I shall touch on one specific issue—whether the Home Office should have consulted just on the legislative options for Wanstead Flats or whether it should also have introduced possible alternative sites into the equation. As the published documents make clear, the Metropolitan police considered a very large number of possible sites in north-east London for the muster, briefing and deployment centre. Applying objective criteria they concluded that Wanstead Flats was the only suitable site. That was the clear professional, operational advice from the police to the Government, and I think it would have been very difficult, and dangerous, for the Home Office to try to countermand that advice. I do not believe the effectiveness or the clarity of the consultation process would have been enhanced had we included reference to alternative sites that had already been ruled out as unsuitable. Indeed, to have done so might have unnecessarily alarmed residents living near those sites.
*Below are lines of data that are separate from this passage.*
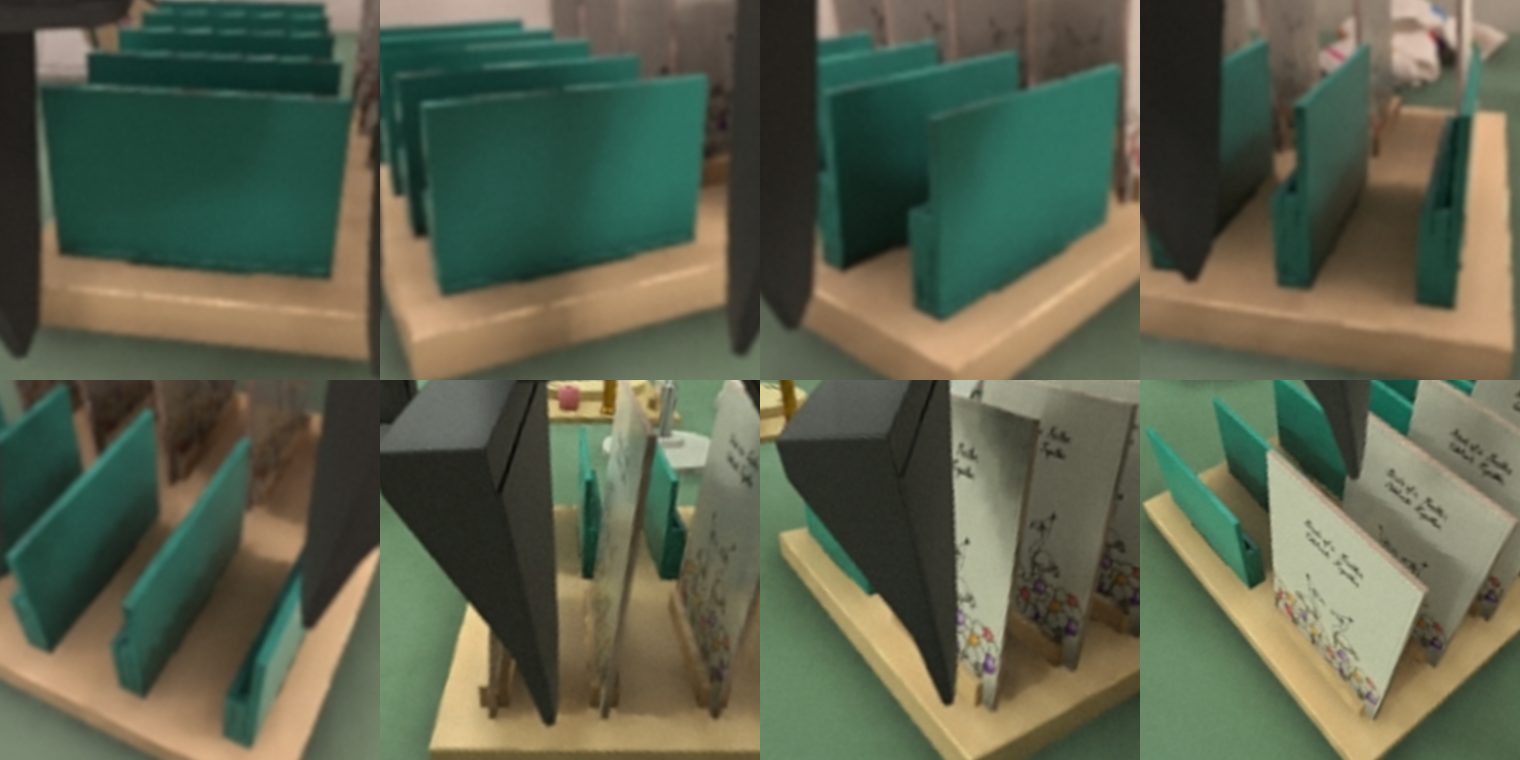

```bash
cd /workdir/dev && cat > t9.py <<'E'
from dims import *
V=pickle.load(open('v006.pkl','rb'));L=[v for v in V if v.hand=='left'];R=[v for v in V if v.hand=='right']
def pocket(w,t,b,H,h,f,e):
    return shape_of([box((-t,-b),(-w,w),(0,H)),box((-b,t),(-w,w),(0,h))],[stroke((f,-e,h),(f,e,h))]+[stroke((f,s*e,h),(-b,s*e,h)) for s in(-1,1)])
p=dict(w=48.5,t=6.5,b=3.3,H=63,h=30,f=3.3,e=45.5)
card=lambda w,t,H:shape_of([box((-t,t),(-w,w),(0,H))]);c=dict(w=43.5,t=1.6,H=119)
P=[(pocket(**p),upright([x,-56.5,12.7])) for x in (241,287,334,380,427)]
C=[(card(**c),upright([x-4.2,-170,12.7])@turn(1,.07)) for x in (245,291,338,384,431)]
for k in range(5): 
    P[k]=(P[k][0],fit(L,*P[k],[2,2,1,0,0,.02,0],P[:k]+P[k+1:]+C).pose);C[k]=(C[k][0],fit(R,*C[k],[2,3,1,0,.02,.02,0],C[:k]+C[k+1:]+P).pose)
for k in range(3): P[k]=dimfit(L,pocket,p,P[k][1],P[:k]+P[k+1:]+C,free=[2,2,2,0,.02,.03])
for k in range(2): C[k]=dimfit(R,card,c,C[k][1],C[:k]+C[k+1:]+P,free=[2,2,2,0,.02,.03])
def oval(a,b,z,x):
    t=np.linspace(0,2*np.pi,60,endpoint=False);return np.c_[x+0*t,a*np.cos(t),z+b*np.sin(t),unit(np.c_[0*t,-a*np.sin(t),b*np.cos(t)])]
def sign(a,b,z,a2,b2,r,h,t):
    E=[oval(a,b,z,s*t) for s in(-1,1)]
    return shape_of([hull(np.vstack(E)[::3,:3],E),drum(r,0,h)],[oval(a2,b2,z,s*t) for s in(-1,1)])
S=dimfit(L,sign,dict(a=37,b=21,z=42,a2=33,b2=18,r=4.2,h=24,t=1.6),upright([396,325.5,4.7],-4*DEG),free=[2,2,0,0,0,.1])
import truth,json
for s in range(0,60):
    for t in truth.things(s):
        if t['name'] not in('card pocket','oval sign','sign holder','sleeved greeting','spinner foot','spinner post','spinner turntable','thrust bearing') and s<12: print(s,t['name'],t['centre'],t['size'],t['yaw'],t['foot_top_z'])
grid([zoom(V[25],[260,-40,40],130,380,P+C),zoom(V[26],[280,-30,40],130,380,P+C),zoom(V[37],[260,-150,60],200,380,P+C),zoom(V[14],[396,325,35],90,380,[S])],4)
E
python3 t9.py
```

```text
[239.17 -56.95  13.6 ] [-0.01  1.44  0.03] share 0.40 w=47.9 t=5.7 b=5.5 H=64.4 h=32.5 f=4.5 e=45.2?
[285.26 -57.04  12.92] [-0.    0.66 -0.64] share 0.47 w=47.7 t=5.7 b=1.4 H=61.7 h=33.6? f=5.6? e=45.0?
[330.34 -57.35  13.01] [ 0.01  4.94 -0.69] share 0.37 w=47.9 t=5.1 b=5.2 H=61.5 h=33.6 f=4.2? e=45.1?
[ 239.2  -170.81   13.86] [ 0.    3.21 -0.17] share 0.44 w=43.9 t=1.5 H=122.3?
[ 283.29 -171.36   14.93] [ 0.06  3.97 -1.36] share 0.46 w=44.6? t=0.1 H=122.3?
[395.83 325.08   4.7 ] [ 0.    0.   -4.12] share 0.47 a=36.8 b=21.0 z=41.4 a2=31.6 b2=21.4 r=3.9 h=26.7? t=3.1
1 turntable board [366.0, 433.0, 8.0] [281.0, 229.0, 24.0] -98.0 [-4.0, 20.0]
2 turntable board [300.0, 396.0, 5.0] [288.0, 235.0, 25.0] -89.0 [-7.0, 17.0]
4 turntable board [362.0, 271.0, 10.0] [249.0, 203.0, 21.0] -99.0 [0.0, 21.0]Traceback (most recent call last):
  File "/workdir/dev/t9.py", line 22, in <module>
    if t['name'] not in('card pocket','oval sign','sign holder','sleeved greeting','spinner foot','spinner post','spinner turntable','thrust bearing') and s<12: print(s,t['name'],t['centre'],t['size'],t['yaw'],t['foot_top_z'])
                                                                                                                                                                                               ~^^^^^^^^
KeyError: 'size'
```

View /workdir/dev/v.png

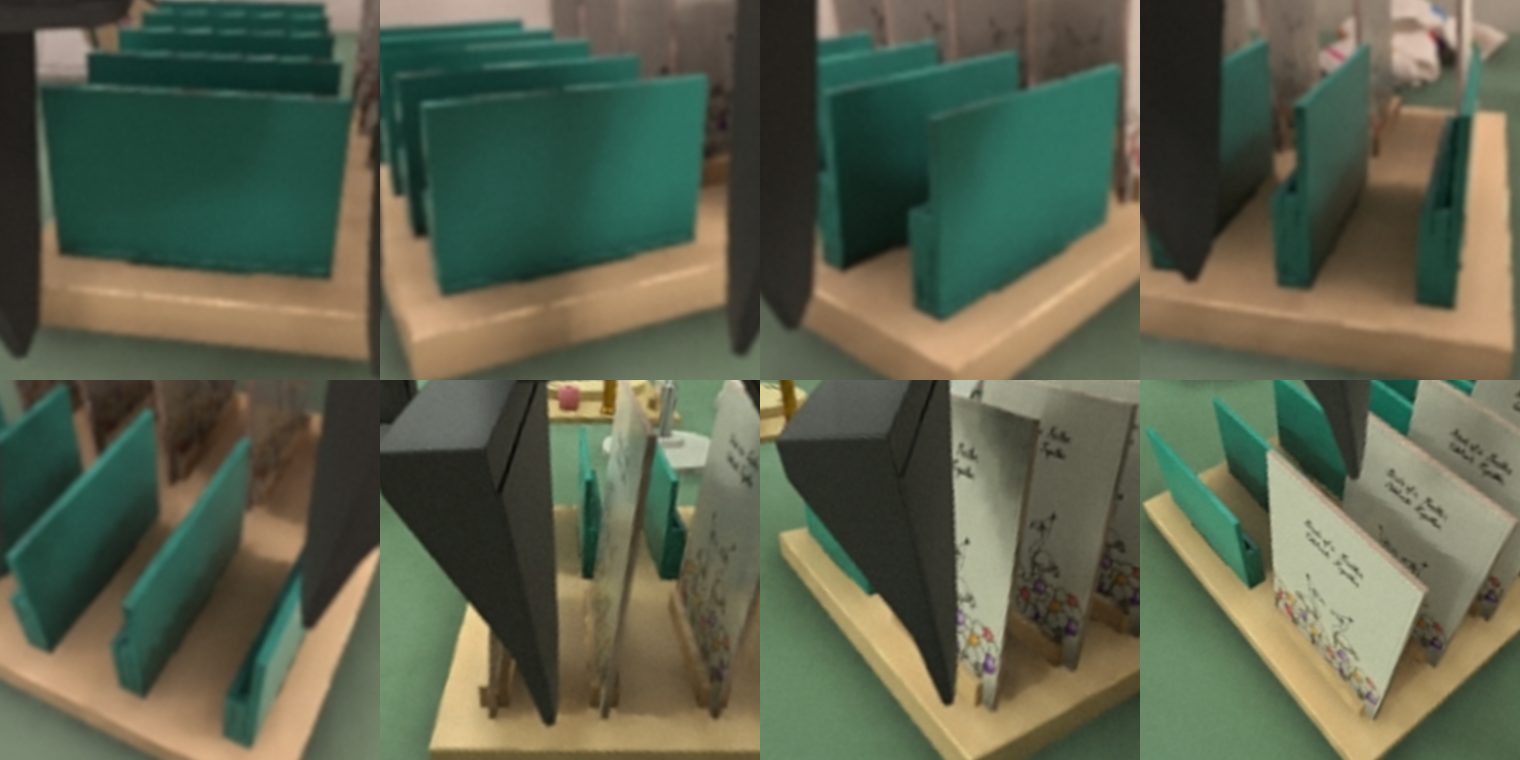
Finally, on the question whether this sets a precedent for future development on Wanstead Flats or, indeed, other open spaces, the answer is emphatically no. The Olympics are a unique event in terms of their scale and the policing challenge they present, and I can think of nothing else that would require similar arrangements to be made. More than that, the particular legislative route that we have adopted means that even if a future Government were minded to put buildings on Wanstead Flats, even temporarily, they would have to start all the procedures again from scratch and secure fresh parliamentary approval. Nine months into the process and after three public consultations and three parliamentary committees, I can assure hon. Members that that is something not easily obtained.

I am sorry to have spoken at some length, but I thought it was important to address these issues. In conclusion, I return to where I started. The success of the 2012 safety and security operation depends on the police being able to operate effectively, and the muster, briefing and deployment centre on Wanstead Flats is an integral part of that. The proposal before the House is a proportionate measure. It enables the policing operation to take place while making no lasting change to the protection granted by the Epping Forest Act.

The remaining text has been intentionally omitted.